Due to the extreme volatility of cryptocurrencies, clients will be unable to assume a short position. In addition, only limit orders will be accepted.


Not allowing market orders can be reasonable.

Trading with market orders is generally like playing with fire. If you're comfortable with the current market price, just place a limit order at or slightly above market price, and it will usually fill.

Telling the market: "I want to trade now, and price is completely irrelevant" can be a recipe for a bad time.


> Not allowing market orders can be reasonable.

How do you figure? People in cryptocurrency are already not afraid of the rampant volatility so this move seems to protect the broker and not market participant.

This also raises another question - whether these guys have stop orders? Because stop orders actually become market orders once triggered and help people get out at whatever price possible. Turn this into stop limit and it tries to find the "best" price possible and many people left holding the bag if things go south.


So set a limit order at half the current price, or whatever.

Placing a market order is equivalent to saying "I'll accept $0 for this asset, so long as that was the best price available." Only most people assume it means "I'll pay the number shown, or something close to it" which is only true of relatively stable assets on markets with plenty of liquidity. Making only limit orders available forces the market participant to choose what range of prices they would find acceptable.


Sure but again that is a roundabout to avoid a barrier which shouldn't ideally be there. Why worry about volatility and block stuff if the product is all about volatility.

Things work in these limited conditions and then people claim victory, like they are doing with the bitcoin futures. We haven't seen the full market force out yet.

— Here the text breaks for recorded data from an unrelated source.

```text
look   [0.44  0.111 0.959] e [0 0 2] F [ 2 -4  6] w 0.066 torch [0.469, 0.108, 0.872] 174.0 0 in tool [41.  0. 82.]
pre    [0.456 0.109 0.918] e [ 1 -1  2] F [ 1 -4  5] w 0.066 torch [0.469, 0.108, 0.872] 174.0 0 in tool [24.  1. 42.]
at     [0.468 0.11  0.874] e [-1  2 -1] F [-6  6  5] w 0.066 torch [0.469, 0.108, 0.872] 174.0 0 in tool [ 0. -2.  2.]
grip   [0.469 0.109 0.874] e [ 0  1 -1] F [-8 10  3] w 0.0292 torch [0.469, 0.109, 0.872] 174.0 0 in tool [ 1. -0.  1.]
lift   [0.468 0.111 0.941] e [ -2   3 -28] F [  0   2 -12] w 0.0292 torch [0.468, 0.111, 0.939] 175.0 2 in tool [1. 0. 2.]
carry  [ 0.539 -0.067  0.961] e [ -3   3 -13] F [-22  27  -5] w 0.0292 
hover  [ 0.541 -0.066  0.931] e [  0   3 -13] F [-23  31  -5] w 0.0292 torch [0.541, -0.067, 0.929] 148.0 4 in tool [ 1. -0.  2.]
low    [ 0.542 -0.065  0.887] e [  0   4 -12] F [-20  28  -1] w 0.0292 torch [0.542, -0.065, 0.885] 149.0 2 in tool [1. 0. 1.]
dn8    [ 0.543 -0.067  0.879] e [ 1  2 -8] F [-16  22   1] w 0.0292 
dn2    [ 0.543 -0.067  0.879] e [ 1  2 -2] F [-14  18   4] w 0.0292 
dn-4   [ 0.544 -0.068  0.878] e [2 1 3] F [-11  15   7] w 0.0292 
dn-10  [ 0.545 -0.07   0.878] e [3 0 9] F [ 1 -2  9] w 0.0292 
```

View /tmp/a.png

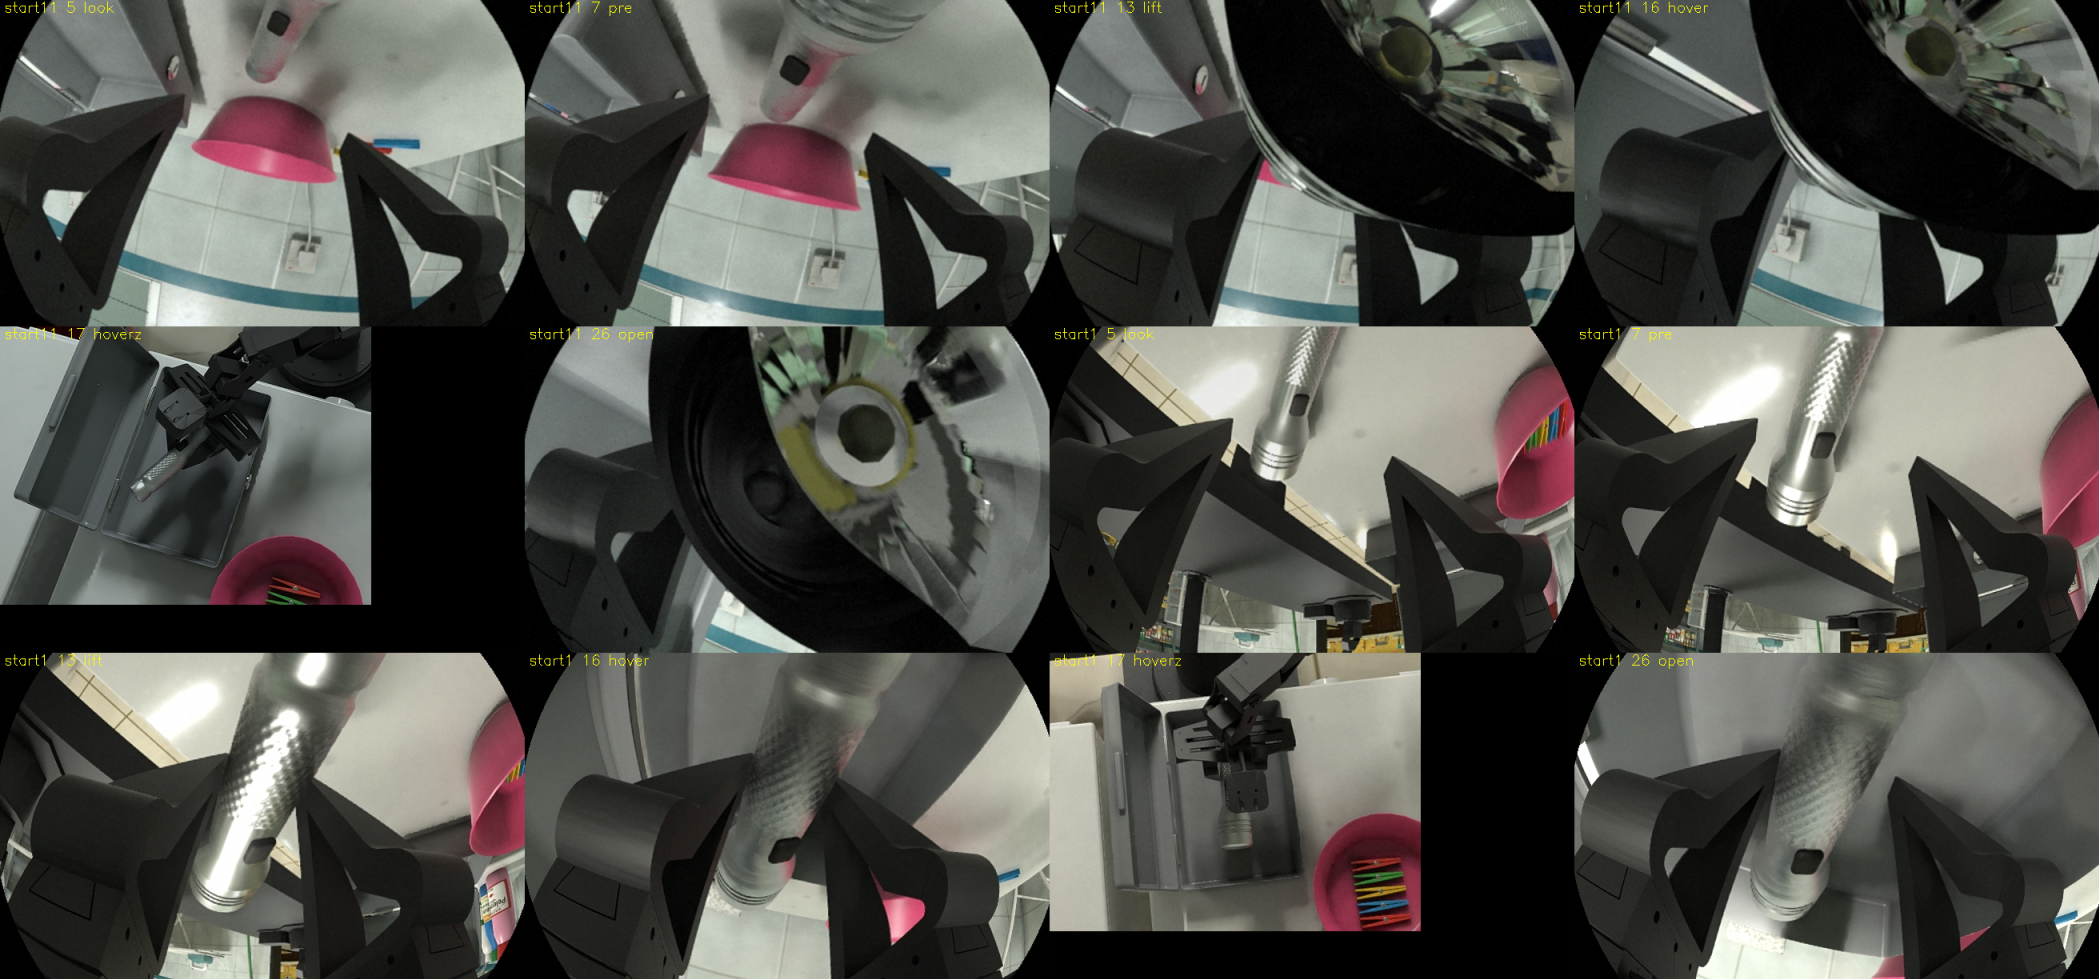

I rarely trade but have enough times to learn the various types of orders one might place, order books, spread, and a few other things.

Why doesn't an order type exist like: > "I'll pay the number shown, or something close to it"

? Like: acquire/lock all units to fulfill me market trade and if it is less/more than what i expect, cancel.


Because the time between when you've made the decision to place the order and when you actually physically place it is enough time for the market to shift drastically. "The number shown" may be different in fewer milliseconds than it takes the signal from your brain to reach your finger, plus the delivery time for the web request to the server.

A couple markets have had flash crashes down to pennies. Imagine placing a market sell order right before that happens, selling your bitcoin for $0.15 instead of $15,000.

In reality you're usually somewhat safe, but market orders are always a small gamble for this reason.


A limit order. Specifically a fill-or-kill limit order for the cancellation part.

Most people don't realize a limit order isn't "buy at this price" but rather "buy at the best price in my favor, but don't spend more than this much."

Fill-or-kill means don't put it on the books, just get it now or cancel. You can also typically specify whether it is a partial fill-or-kill too (get it all or none at all).


TIL! Much thanks. Are you sure this (buy at best price in my favor) is how it is implemented commonly (e.g. the limit order is not just rejected for being an invalid liquidity maker order?)? I guess it is the Fill-or-Kill that is key; I suppose you can add an additional factor to that limit order to give yourself a range of acceptable prices (obviously you could program it, but is it a common order type on something like E-Trade?)?


"In your favor" is how it is required to be implemented by law. You get the absolute best price on the books at the time it hits the exchange.

Of course that doesn't stop low-latency firms exploiting information differentials to get their bids in before your order makes it to the exchange, a process called front-running. It would be illegal for your own brokerage to frontrun you, but pretty much all discount brokerages sell information to third parties, which enables those third parties to front-run. Ever wonder why your Robinhood trades are free?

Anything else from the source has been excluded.